Dans les collections ethnographiques d'
Albert Kahn, une formidable enquête autour de ce que peut signifier la saisie de la foudre sur une plaque photographique.
Sur le blog Charybde 27 : https://charybde2.wordpress.com/2024/04/13/note-de-lecture-foudres-fanny-taillandier/
Fléchette est une collection conçue par
Céline Pévrier et
Adrien Genoudet aux éditions sun/sun, éditions à qui l'on devait déjà bien des textes étonnants (que l'on songe par exemple aux brefs, denses et flamboyants «
Il paraît que nous sommes en guerre » de
Pierre Terzian, «
Et seuls les chiens répondent à ta voix » de
Tarik Noui, et « le noir dedans » de Thomas Vinau, ou bien au plus ample mais tout aussi décapant «
le dernier cri », de
Pierre Terzian à nouveau).
Fléchette, en étroite association avec les Archives de la Planète, entreprise de documentation visuelle conduite par le mécène passionné
Albert Kahn entre 1909 et 1931, propose à une sélection d'autrices et d'auteurs de s'emparer d'une seule parmi les quelque 72 000 images autochromes du fonds conservé à Boulogne-Billancourt, dans la maison même du banquier, devenue musée départemental, et d'imaginer à partir de cette image un texte d'une petite cinquantaine de pages, à leur entière discrétion quant au registre à choisir, essai, document, poème ou nouvelle. Comme
Philippe Artières,
Hélène Gaudy et
Marie-Hélène Lafon, et avant
Amélie Lucas-Gary en 2023,
Fanny Taillandier s'est vu proposer l'exercice en 2022, pour publication en novembre de la même année.
Là où
Amélie Lucas-Gary, un an après, choisira de questionner discrètement la neutralité de la vaste conquête ethnographique par l'image installée au coeur du grand projet d'archivage du monde conduit par
Albert Kahn,
Fanny Taillandier mène son investigation du côté d'un autre point aveugle possible, double en réalité : l'opérateur derrière l'image et la sidération face au non-dit de l'autochrome.

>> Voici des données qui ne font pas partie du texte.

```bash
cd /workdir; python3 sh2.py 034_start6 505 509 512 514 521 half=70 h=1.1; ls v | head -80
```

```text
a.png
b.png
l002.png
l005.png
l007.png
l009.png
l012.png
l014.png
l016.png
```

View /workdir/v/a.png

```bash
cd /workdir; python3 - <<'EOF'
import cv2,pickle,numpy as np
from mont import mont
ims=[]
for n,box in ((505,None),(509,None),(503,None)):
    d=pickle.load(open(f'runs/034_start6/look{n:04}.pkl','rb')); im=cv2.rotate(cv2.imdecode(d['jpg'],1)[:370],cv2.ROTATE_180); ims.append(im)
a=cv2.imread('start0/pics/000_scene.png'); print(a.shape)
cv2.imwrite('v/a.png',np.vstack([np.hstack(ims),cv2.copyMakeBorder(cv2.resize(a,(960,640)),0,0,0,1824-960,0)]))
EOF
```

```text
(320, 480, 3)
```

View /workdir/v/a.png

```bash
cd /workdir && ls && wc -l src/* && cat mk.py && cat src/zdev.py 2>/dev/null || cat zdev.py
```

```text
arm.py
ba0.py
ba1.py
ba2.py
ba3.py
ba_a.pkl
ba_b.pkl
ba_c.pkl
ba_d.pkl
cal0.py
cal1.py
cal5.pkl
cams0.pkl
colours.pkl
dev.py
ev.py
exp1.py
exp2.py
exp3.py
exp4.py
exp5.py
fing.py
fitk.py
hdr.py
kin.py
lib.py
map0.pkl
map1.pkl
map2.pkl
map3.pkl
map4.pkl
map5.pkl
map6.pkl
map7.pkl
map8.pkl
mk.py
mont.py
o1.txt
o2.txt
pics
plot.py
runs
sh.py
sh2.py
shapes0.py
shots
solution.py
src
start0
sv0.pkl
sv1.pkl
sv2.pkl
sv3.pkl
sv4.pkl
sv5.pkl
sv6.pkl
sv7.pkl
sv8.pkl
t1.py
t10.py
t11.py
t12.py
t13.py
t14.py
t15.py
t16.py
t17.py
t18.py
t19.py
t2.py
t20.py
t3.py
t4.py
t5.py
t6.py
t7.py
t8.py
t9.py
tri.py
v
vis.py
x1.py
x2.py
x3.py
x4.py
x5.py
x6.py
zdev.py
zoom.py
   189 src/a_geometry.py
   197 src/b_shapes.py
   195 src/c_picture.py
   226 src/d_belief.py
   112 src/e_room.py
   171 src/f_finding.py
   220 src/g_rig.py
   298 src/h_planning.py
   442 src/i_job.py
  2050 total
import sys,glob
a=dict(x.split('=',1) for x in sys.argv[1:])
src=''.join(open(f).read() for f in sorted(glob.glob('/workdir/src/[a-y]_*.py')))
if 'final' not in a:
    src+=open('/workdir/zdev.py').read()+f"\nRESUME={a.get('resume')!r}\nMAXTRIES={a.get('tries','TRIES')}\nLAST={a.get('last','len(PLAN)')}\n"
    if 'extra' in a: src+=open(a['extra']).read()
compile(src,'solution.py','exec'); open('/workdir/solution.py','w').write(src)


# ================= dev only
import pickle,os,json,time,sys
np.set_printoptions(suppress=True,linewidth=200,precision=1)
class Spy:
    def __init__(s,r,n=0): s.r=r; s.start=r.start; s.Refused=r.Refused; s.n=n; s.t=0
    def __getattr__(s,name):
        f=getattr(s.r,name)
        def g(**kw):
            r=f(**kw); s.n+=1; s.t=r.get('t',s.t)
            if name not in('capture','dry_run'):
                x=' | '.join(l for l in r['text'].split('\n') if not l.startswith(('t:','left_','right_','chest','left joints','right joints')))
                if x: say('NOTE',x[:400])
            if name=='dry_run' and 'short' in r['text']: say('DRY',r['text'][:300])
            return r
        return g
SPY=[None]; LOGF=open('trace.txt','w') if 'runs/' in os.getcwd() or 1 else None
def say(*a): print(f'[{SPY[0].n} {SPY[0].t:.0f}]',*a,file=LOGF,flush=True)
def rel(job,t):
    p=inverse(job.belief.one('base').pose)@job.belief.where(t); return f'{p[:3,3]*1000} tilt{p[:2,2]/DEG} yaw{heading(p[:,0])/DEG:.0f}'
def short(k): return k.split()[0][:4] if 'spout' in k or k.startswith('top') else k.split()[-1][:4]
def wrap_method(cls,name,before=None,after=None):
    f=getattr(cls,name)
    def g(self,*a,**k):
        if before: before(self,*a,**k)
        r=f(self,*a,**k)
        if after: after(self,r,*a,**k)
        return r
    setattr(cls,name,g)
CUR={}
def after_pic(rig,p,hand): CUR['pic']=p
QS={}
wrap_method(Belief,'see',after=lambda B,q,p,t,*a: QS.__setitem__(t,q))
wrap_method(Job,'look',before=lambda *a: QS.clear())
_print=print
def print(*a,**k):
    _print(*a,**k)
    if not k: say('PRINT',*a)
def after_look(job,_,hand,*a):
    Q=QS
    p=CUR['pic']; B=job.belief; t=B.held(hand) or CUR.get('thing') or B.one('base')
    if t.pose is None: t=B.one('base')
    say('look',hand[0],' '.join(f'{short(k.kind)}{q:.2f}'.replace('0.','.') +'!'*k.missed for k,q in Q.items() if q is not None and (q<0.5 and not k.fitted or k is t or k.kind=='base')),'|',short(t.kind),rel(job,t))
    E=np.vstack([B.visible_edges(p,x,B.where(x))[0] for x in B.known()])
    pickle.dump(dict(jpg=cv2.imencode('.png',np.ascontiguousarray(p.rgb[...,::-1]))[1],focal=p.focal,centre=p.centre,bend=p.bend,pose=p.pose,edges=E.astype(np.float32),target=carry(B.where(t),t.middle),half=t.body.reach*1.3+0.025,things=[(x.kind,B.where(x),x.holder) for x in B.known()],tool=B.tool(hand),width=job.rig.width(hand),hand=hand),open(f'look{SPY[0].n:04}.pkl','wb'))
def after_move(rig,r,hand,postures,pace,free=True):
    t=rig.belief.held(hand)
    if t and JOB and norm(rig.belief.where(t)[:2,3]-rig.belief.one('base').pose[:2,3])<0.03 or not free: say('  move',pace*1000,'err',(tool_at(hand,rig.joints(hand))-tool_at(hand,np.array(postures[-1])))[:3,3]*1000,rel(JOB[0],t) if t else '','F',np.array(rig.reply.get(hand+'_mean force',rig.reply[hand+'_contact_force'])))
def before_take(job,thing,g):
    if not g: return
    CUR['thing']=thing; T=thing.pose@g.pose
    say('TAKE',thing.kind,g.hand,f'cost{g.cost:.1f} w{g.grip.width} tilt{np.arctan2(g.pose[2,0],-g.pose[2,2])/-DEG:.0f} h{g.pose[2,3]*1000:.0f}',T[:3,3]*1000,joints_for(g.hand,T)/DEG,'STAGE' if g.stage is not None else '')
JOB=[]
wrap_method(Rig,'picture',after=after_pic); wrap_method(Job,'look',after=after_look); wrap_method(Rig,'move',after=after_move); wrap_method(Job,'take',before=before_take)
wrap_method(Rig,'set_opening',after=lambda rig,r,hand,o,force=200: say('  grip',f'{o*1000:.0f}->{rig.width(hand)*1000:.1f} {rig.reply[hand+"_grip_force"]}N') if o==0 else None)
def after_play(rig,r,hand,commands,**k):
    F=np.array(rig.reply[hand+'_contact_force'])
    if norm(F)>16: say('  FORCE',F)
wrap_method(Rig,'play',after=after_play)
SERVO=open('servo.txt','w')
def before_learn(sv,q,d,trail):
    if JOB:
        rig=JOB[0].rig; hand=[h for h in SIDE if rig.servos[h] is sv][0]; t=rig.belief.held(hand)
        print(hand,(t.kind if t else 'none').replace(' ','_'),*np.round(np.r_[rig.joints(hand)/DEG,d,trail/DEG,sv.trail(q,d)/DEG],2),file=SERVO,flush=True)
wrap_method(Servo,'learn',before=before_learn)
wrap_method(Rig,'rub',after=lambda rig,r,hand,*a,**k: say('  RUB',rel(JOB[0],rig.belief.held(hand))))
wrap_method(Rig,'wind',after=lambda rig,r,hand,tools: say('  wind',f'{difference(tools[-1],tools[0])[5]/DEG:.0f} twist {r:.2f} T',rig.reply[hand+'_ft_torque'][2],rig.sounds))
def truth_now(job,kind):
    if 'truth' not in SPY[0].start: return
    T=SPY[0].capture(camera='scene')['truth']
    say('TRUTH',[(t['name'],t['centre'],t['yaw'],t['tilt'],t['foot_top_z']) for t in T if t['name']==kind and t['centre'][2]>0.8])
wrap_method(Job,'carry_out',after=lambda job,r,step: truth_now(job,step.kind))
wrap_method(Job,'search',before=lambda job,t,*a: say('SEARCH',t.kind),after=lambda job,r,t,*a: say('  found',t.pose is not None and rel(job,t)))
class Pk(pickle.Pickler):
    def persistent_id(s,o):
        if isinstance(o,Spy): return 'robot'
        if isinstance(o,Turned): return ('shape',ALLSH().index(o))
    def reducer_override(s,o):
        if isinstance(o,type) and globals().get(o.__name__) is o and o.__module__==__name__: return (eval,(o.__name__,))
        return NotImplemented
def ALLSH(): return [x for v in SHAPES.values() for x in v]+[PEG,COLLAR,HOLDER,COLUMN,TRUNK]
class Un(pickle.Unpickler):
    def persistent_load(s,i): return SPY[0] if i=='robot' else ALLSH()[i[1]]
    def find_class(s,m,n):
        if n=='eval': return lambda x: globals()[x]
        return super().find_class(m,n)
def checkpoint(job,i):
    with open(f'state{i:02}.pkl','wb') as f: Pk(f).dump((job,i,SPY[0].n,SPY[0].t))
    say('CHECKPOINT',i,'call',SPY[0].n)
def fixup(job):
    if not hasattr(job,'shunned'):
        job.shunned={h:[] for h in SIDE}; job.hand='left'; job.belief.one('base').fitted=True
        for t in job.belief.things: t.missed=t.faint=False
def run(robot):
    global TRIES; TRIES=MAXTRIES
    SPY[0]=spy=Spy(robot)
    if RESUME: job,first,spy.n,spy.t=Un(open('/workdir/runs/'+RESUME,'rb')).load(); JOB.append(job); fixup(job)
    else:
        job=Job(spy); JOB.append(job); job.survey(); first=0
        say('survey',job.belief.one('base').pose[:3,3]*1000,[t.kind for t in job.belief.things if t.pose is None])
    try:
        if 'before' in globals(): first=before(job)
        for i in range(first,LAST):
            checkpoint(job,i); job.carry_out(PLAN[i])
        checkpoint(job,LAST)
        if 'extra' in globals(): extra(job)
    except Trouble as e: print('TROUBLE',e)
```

En résonance précise – mais celée – avec les paralysies induites par l'événement hors normes (son «
Par les écrans du monde » de 2018, autour d'un certain 11 septembre 2001) ou simplement gravement incongru (son «
Farouches » de 2021, avec ses intrusions de sangliers au coeur faussement paisible d'une Ligurie future), il semblait logique, de plus d'une manière, que le choix de son angle d'entrée dans l'impensable collection d'images se porte sur la foudre – ou plutôt, en effet, sur les foudres (on pourra aussi songer au détour pratiqué par
Pierre Demarty du côté de Pline le Jeune et de Pline l'Ancien dans son «
Manhattan Volcano » de 2013).
C'est en s'attachant pas à pas à la biographie de Frédéric Gadmer, « le plus prolifique de tous les opérateurs d'
Albert Kahn », que
Fanny Taillandier, maniant une douce ironie glacée que l'on avait déjà rencontrée dans son « Les États et Empires du lotissement Grand Siècle » de 2016 (et qui tangente ici l'une des marques de fabrique du grand Éric Vuillard) – celle qui sous-tend aussi sa magnifique lecture faussement purement factuelle du «
Delta » du Rhône -, nous permet de saisir ce que la foudre, une fois saisie sur la plaque, implique : traquée parmi
les paysages redevenus presque bucoliques du théâtre de la grande boucherie de 1914-1918, elle s'échappe – et ne peut trouver la paix, avec son ravisseur argentique, que dans le ciel colonial des collines béninoises, si loin des tranchées, ciel néanmoins habité d'un autre sanglot.
L'exercice proposé par la collection Fléchette, si contraignant et déroutant de prime abord, ouvre ici une formidable piste d'investigation, entre l'intime et le politique, entre l'historique et l'anthropologique, piste que
Fanny Taillandier fait magnifiquement fructifier sous nos yeux légèrement ébahis.